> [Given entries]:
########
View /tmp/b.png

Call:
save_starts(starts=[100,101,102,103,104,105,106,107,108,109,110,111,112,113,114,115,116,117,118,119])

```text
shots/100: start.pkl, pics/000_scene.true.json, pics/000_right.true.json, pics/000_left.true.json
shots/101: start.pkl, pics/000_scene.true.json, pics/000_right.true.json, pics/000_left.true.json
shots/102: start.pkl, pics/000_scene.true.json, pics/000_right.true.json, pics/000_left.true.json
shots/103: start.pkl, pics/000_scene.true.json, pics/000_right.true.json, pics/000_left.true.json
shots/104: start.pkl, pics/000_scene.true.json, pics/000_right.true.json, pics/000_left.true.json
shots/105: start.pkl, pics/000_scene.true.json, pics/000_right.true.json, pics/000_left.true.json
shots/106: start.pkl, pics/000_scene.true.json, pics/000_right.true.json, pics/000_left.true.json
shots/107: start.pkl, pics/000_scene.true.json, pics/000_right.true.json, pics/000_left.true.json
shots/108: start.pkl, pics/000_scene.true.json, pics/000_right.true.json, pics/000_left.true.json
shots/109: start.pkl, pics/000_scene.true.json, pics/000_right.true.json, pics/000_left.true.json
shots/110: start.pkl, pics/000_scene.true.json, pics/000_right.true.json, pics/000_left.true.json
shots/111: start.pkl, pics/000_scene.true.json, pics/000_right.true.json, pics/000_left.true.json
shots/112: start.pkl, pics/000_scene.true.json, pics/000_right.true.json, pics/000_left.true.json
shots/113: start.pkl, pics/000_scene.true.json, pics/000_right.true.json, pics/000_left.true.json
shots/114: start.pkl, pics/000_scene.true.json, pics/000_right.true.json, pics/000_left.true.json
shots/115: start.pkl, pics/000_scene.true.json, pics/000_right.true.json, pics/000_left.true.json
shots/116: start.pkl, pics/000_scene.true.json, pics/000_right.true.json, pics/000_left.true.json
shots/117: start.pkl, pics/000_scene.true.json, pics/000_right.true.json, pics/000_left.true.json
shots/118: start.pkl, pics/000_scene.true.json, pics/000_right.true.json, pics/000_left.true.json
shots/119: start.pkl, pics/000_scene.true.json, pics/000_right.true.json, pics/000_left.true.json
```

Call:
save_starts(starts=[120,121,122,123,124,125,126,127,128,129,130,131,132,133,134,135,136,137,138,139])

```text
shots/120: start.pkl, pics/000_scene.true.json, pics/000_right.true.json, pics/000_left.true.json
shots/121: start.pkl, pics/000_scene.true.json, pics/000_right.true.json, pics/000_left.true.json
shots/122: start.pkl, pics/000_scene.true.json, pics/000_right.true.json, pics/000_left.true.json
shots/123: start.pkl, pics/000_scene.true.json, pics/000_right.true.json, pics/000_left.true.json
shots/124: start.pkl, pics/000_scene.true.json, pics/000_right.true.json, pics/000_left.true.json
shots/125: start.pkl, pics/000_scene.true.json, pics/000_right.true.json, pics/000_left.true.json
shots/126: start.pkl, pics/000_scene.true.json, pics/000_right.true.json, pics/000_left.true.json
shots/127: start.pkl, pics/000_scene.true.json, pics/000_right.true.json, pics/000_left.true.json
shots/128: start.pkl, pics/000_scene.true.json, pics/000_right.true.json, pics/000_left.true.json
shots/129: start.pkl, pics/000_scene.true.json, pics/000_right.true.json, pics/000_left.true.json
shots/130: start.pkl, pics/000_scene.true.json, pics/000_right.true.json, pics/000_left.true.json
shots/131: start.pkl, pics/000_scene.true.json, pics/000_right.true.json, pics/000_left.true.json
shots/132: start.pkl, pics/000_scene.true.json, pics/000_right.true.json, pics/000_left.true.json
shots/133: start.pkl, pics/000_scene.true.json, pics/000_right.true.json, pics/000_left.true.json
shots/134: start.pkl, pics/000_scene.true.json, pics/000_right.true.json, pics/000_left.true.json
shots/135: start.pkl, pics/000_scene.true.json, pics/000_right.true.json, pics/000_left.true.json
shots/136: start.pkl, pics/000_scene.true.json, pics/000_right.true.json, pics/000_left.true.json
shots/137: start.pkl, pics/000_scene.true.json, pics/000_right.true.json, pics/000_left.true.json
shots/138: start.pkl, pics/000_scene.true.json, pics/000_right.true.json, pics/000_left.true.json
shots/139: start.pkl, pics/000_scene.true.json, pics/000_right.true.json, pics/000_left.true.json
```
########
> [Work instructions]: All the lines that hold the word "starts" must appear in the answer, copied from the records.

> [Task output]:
save_starts(starts=[100,101,102,103,104,105,106,107,108,109,110,111,112,113,114,115,116,117,118,119])
save_starts(starts=[120,121,122,123,124,125,126,127,128,129,130,131,132,133,134,135,136,137,138,139])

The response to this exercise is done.